Invest in a pizza stone or baking steel. Pizza cooks from the bottom (conduction) and from the top (convection). To simulate a commercial pizza oven you’ll need a pizza stone; more recently baking steel has also become available. These conduct heat via direct contact with the bottom of pizza and ensure a crispy evenly cooked crust. In their experiments, Cook’s Illustrated found that placing the stone towards the top of the oven yields the best results and even pizza cooking. Baking steel is typically more expensive than stones but with care both will literally last forever (hopefully). I’ve had my stone for over 10 years and have steel on order.
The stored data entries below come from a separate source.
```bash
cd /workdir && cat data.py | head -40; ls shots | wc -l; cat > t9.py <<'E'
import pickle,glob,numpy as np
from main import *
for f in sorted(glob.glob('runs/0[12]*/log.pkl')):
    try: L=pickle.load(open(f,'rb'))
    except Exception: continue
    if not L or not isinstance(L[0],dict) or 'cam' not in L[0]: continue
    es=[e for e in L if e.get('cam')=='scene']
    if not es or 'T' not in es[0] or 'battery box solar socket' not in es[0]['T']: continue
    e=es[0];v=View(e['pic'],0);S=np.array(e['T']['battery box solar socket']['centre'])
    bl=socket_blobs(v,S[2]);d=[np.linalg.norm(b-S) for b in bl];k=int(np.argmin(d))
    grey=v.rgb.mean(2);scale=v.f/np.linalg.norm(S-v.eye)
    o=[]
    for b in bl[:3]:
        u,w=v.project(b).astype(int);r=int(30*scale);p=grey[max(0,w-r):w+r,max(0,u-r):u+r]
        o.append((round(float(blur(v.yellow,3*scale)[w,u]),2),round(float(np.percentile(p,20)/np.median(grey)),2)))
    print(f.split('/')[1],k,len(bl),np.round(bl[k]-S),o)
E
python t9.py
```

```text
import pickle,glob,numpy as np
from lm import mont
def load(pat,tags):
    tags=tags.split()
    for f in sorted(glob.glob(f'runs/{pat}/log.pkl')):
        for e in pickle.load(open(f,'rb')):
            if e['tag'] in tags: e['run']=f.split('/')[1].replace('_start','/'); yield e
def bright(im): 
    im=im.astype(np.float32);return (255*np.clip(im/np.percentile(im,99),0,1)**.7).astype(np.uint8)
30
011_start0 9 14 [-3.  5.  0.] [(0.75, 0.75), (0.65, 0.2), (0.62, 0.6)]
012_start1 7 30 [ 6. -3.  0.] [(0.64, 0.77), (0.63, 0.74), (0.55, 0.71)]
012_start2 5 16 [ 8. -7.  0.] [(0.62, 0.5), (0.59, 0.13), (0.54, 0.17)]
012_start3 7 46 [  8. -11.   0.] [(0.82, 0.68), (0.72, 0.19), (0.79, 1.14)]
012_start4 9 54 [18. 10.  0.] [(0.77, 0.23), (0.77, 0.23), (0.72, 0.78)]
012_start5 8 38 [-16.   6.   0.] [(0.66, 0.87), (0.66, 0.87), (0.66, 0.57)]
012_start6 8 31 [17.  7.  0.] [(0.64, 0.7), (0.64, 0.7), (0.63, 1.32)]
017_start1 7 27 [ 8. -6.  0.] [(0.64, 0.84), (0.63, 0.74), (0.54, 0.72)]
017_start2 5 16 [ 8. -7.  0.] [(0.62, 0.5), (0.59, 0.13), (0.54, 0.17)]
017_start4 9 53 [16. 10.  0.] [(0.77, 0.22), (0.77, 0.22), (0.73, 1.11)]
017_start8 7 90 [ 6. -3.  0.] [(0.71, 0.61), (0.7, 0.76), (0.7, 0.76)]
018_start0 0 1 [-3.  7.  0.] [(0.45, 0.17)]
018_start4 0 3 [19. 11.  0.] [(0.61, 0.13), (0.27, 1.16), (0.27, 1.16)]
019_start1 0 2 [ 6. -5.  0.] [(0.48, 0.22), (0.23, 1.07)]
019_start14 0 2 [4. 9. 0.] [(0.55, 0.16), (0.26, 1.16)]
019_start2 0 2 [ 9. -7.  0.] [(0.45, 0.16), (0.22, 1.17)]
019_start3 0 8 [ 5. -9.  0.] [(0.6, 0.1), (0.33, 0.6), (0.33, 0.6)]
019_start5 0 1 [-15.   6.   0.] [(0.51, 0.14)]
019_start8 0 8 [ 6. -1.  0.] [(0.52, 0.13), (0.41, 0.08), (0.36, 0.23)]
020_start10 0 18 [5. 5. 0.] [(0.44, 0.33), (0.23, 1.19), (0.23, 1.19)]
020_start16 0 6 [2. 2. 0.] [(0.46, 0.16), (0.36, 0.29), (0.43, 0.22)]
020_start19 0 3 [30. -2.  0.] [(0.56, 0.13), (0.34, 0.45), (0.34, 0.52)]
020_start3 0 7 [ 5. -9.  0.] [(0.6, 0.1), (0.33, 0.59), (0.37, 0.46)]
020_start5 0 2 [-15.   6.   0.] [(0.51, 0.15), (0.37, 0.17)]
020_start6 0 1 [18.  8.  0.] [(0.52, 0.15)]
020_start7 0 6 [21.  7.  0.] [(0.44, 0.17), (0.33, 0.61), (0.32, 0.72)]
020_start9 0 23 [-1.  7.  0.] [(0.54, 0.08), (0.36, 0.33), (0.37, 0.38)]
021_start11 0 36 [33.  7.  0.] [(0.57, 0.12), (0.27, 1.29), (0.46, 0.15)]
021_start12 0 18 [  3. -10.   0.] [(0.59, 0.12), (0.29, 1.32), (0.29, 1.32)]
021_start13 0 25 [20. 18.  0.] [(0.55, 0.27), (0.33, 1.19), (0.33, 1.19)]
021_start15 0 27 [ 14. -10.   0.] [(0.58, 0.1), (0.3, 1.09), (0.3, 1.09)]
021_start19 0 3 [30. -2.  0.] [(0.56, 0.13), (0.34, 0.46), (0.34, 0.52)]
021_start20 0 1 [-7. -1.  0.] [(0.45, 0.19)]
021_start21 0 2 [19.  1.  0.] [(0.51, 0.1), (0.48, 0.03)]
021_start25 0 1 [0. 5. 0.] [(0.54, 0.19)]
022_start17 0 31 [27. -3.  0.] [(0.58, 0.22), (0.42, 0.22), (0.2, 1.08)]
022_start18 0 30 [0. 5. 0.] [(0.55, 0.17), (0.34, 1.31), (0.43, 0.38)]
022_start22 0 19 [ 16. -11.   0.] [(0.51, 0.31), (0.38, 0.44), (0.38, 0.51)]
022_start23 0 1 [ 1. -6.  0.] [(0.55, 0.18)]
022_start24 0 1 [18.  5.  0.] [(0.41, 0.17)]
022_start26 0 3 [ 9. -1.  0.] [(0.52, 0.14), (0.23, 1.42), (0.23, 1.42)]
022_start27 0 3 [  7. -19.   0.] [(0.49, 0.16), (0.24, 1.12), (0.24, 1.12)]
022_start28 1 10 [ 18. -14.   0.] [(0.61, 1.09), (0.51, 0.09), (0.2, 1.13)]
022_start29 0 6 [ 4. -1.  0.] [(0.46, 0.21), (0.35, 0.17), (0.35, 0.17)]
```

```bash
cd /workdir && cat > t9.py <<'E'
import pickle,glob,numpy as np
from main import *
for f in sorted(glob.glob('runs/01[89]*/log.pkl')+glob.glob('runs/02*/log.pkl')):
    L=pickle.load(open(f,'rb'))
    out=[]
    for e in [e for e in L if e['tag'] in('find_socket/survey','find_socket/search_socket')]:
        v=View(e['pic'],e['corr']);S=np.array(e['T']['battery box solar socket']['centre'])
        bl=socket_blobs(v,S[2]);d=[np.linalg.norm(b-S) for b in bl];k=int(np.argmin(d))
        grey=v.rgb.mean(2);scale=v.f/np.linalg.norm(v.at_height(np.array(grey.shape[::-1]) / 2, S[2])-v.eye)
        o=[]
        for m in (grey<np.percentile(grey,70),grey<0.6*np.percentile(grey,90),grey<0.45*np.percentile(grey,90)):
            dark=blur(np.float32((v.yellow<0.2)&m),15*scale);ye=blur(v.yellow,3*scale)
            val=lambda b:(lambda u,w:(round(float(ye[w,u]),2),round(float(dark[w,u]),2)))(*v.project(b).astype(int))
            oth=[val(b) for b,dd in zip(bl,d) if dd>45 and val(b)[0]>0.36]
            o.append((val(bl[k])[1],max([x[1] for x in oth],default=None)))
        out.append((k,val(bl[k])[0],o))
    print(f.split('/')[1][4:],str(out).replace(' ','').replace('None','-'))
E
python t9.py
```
Use high-gluten flour. New York-style pizza should be pliable enough to be folded yet sufficiently rigid not to collapse under the weight of the toppings. The outer crust crispy and browned but chewy. High-gluten flour is the key to achieve a balanced crust. It is a specialty ingredient not available in most grocery stores. I regularly source it from the bulk section at Whole Foods or find it online. High gluten and all-purpose flour require different amounts of water (hydration) and for this reason can’t be substituted one-for-one in dough recipes.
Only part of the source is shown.